Она берет со стола пухлый пакет с лентой и протягивает ему. Печать сломана.

– Быть может, вы желаете его прочесть и затем передать королю?

– Другое письмо, – говорит он.

Мария колеблется, но лишь мгновение. Молча, не глядя ему в лицо, вынимает письмо из книги и протягивает. Оно без печати. Но прочитать его она не успела.

– Что у вас за книга?

Он переворачивает и смотрит. Это Травник. На фронтисписе дикарь и дикарка, оба покрытые густой шерстью, держат щит с инициалами печатника.

– У меня такой есть. Книга издана десять лет назад, ей не помешали бы поправки. – Он листает страницы, смотрит гравюры. – Но скоро у нас будет другое чтение. Архиепископ Кранмер отправляет мне новый перевод Писания.

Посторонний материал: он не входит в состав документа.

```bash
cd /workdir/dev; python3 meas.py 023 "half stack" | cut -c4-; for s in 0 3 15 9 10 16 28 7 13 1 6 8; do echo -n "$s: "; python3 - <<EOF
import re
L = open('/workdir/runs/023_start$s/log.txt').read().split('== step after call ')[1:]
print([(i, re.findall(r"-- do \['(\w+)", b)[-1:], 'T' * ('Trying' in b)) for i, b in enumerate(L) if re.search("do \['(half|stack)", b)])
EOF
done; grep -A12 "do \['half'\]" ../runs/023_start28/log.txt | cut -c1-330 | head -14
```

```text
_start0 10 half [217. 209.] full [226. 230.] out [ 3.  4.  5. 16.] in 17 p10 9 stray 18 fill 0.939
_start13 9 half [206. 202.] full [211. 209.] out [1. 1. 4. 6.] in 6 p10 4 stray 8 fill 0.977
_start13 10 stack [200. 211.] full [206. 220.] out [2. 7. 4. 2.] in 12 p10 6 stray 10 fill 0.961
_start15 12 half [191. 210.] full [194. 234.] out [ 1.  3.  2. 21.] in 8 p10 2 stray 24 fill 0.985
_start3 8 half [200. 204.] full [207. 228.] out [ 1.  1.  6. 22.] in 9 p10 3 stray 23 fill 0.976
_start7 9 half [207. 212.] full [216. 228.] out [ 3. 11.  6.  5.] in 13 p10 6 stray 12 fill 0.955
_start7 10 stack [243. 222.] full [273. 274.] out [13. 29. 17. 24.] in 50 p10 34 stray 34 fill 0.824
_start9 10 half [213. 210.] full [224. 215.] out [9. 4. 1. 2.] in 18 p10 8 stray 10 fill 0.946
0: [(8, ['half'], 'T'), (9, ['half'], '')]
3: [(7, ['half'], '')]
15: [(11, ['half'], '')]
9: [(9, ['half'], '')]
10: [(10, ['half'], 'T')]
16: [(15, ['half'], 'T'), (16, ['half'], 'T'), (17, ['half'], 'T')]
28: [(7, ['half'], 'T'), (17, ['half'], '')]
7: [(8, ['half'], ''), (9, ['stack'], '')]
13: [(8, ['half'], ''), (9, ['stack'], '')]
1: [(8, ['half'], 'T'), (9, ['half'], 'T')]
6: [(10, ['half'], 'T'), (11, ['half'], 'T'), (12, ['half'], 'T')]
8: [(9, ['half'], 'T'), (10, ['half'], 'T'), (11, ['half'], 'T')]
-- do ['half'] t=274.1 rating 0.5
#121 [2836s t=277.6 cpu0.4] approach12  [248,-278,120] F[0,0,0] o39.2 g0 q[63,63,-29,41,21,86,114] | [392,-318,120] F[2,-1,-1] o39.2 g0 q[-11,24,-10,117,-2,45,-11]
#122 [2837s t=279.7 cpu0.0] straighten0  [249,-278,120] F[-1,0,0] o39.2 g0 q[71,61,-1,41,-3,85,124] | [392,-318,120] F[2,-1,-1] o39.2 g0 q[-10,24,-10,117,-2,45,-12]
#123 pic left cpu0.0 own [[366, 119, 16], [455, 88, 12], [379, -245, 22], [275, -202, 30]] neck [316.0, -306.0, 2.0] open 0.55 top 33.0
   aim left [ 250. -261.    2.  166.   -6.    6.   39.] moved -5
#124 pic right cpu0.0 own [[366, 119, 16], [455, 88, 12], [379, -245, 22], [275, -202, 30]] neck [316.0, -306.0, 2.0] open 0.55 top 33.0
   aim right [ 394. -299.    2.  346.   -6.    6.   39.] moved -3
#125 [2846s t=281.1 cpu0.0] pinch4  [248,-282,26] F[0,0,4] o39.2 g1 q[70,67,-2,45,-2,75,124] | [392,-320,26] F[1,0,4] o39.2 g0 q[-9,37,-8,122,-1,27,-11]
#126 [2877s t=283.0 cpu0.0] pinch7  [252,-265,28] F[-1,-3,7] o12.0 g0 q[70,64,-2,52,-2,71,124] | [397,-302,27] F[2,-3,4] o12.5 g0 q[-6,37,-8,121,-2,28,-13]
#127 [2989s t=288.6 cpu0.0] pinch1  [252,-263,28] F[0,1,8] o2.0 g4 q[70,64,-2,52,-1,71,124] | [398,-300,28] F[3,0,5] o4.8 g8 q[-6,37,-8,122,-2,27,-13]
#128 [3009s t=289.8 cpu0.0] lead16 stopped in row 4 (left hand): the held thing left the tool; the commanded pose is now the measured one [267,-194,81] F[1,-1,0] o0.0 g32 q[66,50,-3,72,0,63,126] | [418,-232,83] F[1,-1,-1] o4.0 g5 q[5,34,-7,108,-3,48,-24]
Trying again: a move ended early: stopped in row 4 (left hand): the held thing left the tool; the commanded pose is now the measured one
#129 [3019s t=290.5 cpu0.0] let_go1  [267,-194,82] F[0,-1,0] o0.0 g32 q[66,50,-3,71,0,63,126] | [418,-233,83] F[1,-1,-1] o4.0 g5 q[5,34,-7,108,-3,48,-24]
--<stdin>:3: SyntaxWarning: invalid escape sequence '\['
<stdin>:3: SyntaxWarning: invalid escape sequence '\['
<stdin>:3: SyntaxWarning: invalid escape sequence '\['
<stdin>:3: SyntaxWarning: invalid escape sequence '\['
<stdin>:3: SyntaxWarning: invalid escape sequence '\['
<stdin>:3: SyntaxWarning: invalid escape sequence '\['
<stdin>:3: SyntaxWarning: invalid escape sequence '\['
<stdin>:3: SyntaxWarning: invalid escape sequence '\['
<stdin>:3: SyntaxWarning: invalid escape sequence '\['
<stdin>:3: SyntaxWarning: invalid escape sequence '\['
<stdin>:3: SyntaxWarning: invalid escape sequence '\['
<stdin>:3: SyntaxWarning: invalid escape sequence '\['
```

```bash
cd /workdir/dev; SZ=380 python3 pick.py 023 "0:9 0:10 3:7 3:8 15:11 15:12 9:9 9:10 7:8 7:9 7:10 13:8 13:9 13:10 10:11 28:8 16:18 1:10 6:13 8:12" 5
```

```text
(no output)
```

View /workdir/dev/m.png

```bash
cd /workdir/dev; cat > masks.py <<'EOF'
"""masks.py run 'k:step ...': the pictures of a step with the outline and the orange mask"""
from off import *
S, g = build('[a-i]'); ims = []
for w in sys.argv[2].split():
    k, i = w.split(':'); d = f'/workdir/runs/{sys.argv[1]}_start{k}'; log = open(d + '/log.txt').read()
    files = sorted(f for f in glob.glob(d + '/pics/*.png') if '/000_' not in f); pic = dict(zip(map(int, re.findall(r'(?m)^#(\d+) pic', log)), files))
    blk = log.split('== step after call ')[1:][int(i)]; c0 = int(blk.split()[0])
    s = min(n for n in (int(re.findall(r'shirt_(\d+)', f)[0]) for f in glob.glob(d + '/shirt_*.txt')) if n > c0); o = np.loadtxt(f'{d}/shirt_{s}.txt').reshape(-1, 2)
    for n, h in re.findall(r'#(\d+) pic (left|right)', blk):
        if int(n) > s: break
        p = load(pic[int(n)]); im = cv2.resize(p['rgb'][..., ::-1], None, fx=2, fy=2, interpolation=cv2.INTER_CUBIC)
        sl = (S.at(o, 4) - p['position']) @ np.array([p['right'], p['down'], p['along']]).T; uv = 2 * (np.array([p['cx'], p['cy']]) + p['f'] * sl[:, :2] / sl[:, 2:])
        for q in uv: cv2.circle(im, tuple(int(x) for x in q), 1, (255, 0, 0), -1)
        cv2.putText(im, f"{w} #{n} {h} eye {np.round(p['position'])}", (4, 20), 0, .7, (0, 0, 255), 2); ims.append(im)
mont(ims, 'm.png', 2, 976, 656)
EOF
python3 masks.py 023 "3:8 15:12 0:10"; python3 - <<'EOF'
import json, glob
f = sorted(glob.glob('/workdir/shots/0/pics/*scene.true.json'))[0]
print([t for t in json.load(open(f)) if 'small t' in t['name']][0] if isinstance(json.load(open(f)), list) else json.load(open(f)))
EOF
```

– Еще один? – вяло спрашивает она. – Это, должно быть, третий за нынешний год.

– Кранмер говорит, он правильнее предыдущих, и уверен, что господин ваш отец разрешит его печатать.

– Я не против Писания. Не думайте так.

– Я велю прислать вам книгу из первого тиража. Вам стоит изучить заповеди. Чти отца. Поскольку мать скончалась.

Екатерина, прости ее Господи. Екатерина, которую Бог упокоил. Екатерина, которая не могла доносить детей до срока, однако выродила это жалкое существо, что сидит, опустив распухшее от зубной боли лицо, не поднимая на него тусклых глаз.

Он думает про ее испанскую бабку в сверкающей кирасе, зерцало участи неверных. Изабелла выезжает на поле; Андалузия трепещет.


В канун Троицына дня, после так долго откладываемого плавания, шотландский король сходит на родной берег. У молодой жены-француженки лицо такое, будто ее всю дорогу выворачивало наизнанку. Свидетели рассказали, что она упала на колени, нагребла в ладони литской земли и поцеловала.

В Тауэр заключили некоего Уильяма Даливела, последователя Мерлина и короля Якова. Он распространял пророчество, что шотландский король придет, изгонит Тюдоров и будет править двумя королевствами. Еще он утверждал, что видел ангела.

В прежние времена его бы сочли счастливцем, но в наши дни Даливела вздернули на дыбу.

Корнуольцы просят вернуть им святых, разжалованных по недавним постановлениям. Без праздников верующие оторваны от календаря, дрейфуют в океане одинаковых дней. Он думает, что просьбу можно удовлетворить: это древние, малопочитаемые святые, деревяшки с облупившейся краской и бесформенные каменные столбы, не досадившие королю ни словом, ни делом. Не то что всякие Бекеты, чьи гробницы распирает от рубинов, гранатов и карбункулов, словно их кровь пузырится из-под земли.


Июнь, второй сеанс.

– Король будет стоять на этом ковре, – постановляет Ганс.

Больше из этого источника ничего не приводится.